Article Text

FRI0173 Correlation between assymetric dimethylarginine and homocysteine levels in patients with rheumatoid arthritis
  1. T Dimitroulas1,2,
  2. J Hodson3,
  3. A Sandoo4,
  4. K Douglas1,
  5. J Smith1,
  6. G Kitas5
  1. 1Department of Rheumatology, Dudley Group of Hospitals NHS Trust, Russells Hall Hospital, Dudley, United Kingdom
  2. 24th Department of Internal Medicine, Aristotle University of Thessaloniki, Thessaloniki, Greece
  3. 3Wolfson Computer Laboratory, University Hospital Birmingham NHS Foundation Trust, Queen Elizabeth Hospital Birmingham, Mindelsohn Way, Birmingham
  4. 4School of Sport, Health and Exercise Sciences, Bangor University, George Building, Bangor
  5. 5Arthritis Research UK Epidemiology Unit, University of Manchester, Manchester, United Kingdom


Background Rheumatoid Arthritis is a chronic inflammatory condition associated with increased cardiovascular disease (CVD) morbidity and mortality due to high coronary and cerebral atherosclerotic burden.
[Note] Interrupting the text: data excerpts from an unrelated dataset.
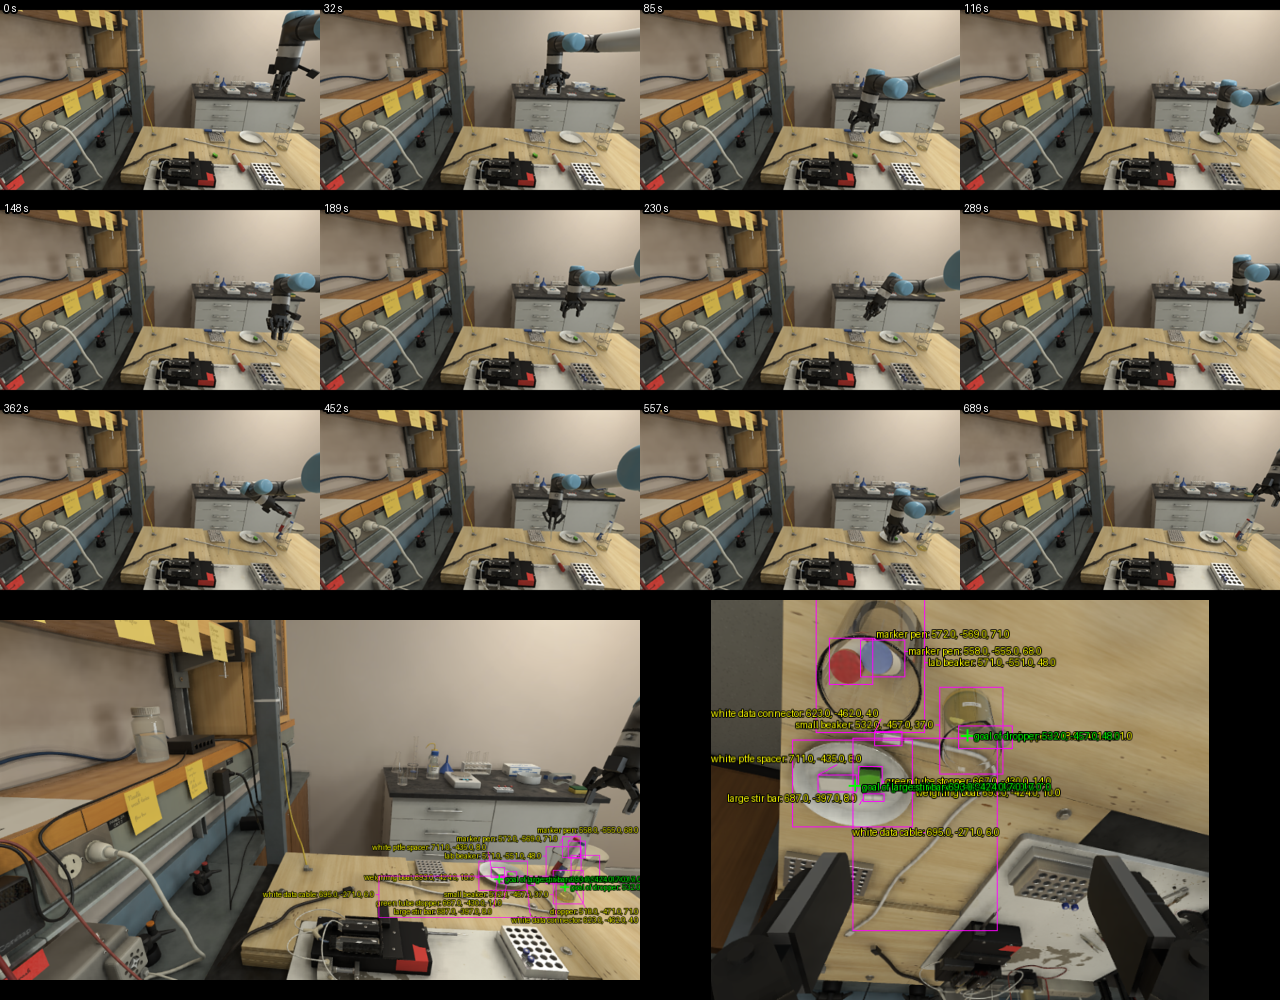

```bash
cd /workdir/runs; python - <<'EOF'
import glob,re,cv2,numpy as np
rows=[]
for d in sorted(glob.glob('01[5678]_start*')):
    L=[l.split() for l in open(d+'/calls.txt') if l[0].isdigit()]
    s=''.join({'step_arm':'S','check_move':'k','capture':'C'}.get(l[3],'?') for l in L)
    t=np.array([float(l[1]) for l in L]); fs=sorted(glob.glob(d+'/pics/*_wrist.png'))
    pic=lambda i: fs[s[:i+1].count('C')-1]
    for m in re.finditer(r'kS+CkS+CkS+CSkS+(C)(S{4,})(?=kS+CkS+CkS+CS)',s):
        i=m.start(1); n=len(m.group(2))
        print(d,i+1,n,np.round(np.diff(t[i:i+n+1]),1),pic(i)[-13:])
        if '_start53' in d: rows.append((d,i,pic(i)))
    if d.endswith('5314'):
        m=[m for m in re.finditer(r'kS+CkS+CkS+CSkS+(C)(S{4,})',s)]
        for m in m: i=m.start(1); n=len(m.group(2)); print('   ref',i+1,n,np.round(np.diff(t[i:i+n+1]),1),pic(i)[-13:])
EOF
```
Assymetric dimethylarginine (ADMA) – the most potent endogenous inhibitor of nitric oxide synthase - is an emerging marker of endothelial dysfunction and CVD in several conditions such as coronary artery disease and diabetes mellitus. ADMA levels are higher in RA patients compared to controls suggesting a role in the development of atherosclerosis. In addition ADMA is involved in the metabolism of honocysteine (Hcy) which is considered a novel, non-traditional CVD risk factor contributing to excess CVD risk in this population.

Objectives The aim of our study was to determine whether asymmetric dimethylarginine (ADMA) levels are associated with Hcy and methylenetetrahydrofolate reductase (MTHFR) C677T (rs1801133) gene variants in patients with RA.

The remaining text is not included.